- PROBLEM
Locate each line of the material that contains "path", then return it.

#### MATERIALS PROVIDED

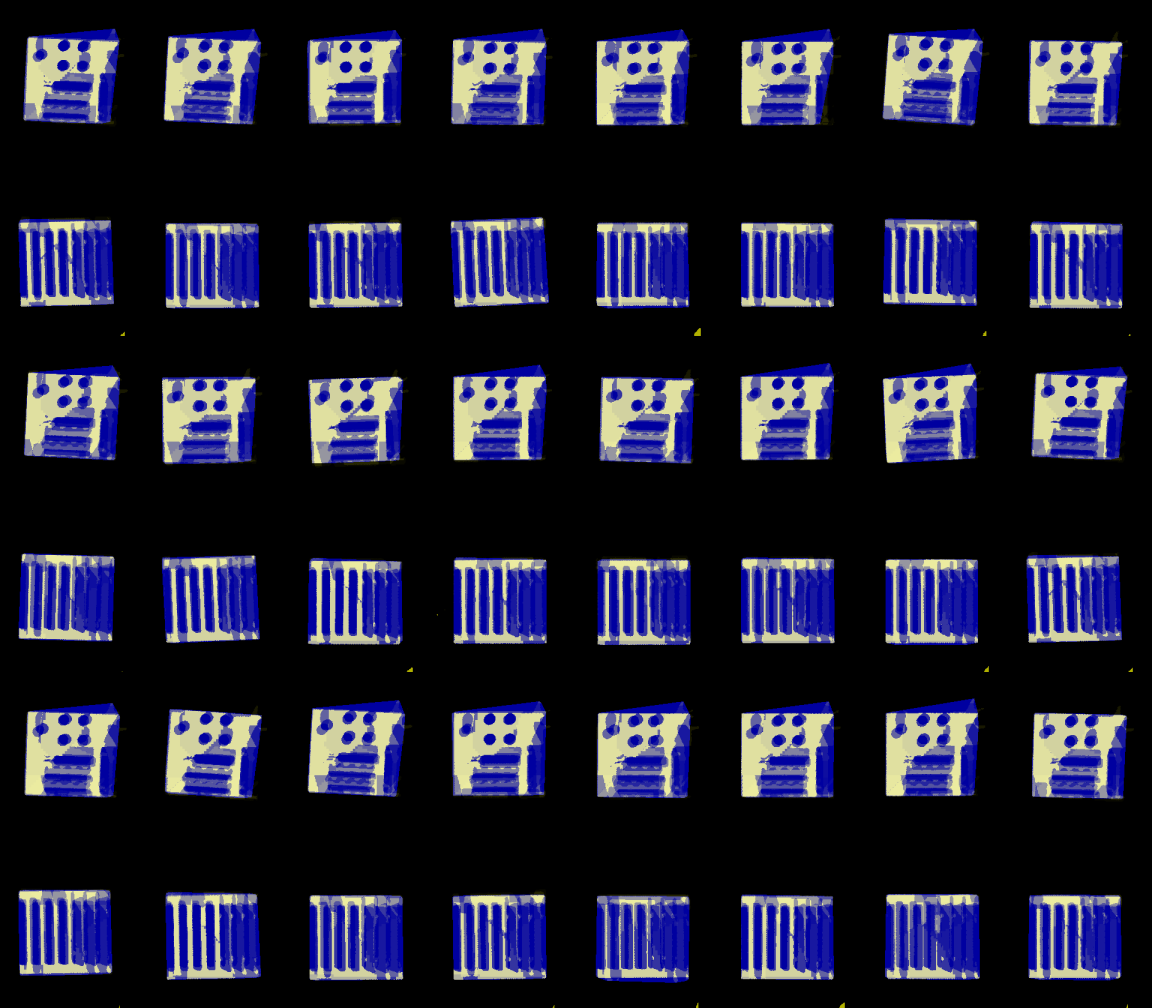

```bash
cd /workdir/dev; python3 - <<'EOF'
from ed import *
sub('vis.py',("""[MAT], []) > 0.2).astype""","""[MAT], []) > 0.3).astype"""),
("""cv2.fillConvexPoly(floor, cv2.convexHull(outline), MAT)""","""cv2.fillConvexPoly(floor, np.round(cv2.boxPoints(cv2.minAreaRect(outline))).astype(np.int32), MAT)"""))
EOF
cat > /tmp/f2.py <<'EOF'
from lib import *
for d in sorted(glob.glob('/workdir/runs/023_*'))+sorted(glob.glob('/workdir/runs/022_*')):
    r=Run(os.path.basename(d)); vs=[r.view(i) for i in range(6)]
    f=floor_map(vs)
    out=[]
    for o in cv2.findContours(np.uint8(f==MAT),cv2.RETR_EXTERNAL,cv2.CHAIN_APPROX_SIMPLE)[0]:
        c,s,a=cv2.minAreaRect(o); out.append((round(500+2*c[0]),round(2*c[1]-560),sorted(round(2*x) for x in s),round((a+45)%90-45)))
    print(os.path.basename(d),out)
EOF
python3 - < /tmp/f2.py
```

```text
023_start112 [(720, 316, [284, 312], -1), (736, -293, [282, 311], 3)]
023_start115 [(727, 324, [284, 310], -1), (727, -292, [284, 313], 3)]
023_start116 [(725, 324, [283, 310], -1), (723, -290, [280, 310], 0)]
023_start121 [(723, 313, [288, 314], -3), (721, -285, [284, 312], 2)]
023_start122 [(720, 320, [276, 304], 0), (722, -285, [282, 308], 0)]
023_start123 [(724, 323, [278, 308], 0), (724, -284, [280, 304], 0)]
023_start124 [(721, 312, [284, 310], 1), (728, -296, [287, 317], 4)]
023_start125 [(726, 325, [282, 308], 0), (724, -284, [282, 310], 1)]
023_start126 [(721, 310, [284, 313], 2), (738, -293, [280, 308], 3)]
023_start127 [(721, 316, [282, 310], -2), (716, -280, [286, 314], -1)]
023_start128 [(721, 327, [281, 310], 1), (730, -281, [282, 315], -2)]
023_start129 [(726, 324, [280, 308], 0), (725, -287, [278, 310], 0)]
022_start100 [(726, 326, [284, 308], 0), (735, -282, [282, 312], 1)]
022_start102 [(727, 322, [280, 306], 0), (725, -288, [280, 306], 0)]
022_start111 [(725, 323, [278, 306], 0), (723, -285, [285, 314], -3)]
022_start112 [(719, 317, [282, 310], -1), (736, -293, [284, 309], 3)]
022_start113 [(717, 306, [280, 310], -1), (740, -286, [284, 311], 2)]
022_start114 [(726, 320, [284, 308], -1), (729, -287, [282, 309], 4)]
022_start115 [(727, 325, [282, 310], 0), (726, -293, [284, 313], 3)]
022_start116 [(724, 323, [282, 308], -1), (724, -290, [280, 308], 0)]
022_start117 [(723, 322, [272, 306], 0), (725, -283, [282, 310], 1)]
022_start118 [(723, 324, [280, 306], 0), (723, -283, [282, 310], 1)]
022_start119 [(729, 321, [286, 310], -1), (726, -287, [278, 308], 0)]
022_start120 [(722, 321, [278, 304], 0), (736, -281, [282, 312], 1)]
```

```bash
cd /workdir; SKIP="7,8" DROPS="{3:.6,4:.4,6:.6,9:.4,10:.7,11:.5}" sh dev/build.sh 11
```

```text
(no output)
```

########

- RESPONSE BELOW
    r=Run(os.path.basename(d)); vs=[r.view(i) for i in range(6)]
    print(os.path.basename(d),out)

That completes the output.